As San Francisco prepared to honor Mays with a game at Rickwood Field, Melvin relayed that story to his players. That made their only big offensive outburst of a 6-5 loss to the St. Louis Cardinals stand out. 

The Giants fell behind early but tied it up in the third when Heliot Ramos hit a three-run homer to right. It was certainly noticed in the dugout that in a ballpark where Mays played as a teenager, the Giants' center fielder rode the elements and hit a homer to right. 

"Ramos took that to heart and did it today," right fielder Mike Yastrzemski said. "I think that was Willie speaking through him."

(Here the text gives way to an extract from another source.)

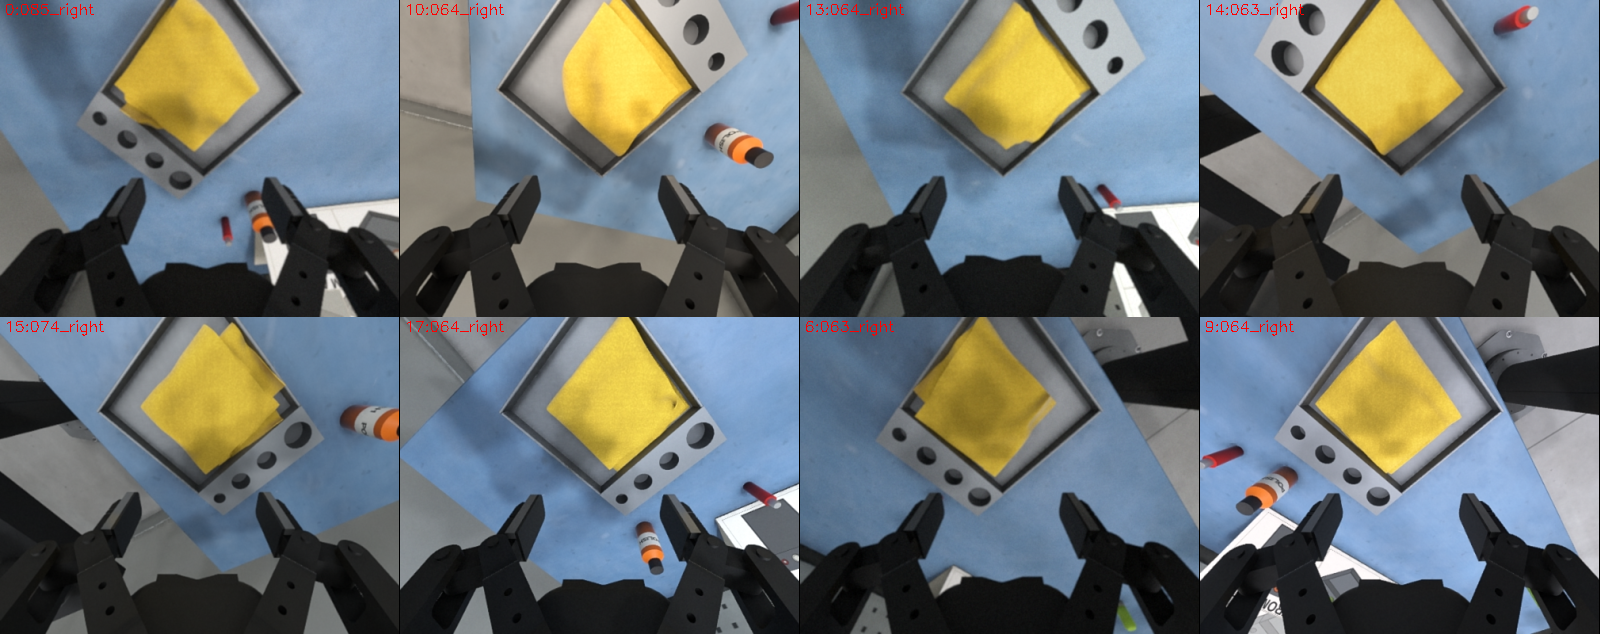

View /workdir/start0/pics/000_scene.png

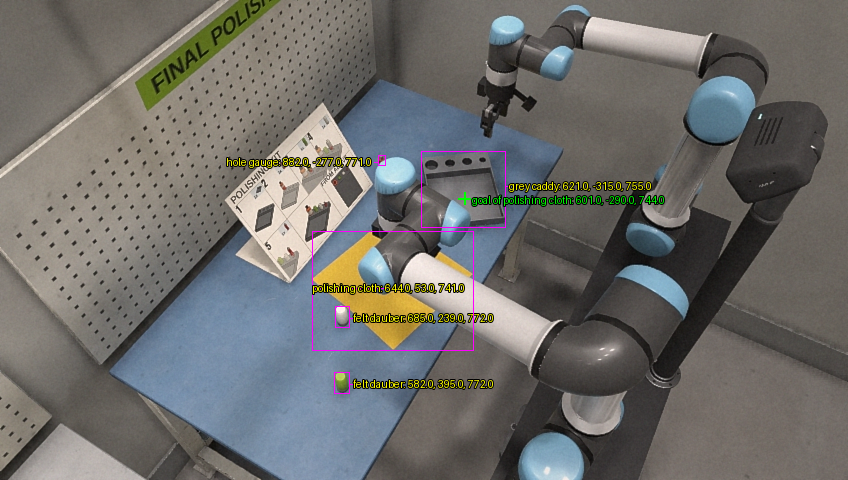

The blast was the 10th of the year for Ramos, who is the first Giant to reach double-digits even though he didn't make his season debut until May 8. He has driven in 35 runs in 39 games, a team-carrying stretch that has led Melvin to run out of superlatives. On Thursday, two days after San Francisco received the news that Mays had passed away at the age of 93, Melvin couldn't help but think of one of his childhood idols as he watched Ramos. 

"Any time you play center field for the San Francisco Giants you think about Willie Mays, and that's the kind of stuff that he does," Melvin said of Ramos. "We're down three and all of a sudden we're tied up with one swing of the bat. He's been doing that for a while now."

Many of Ramos' homers have been no-doubters, but when the breaking ball left his bat Thursday, he thought it was just a flyout to right. Ramos has shown to have the kind of power that allows balls to keep carrying and carrying, and on a clear 90-degree night in Birmingham, Rickwood Field seemed to play a bit small. 

"I saw it and thought I at least got the runners to second and third and we have a chance to score," Ramos said. "The ball went out and I was like, 'I'll take that, for sure.'"

The homer gave the Giants a fresh start, but they couldn't capitalize. Too often recently it's been Ramos-or-Bust, and that was the case against the Cardinals. They scored just one run after loading the bases in sixth and left two on in the ninth. 

Their hottest player came away with a memory to last a lifetime, though, and he said he got goosebumps while soaking up the history at Rickwood Field. 

"It was a super-special day," Ramos said. "I wish we won the game, but it is what it is."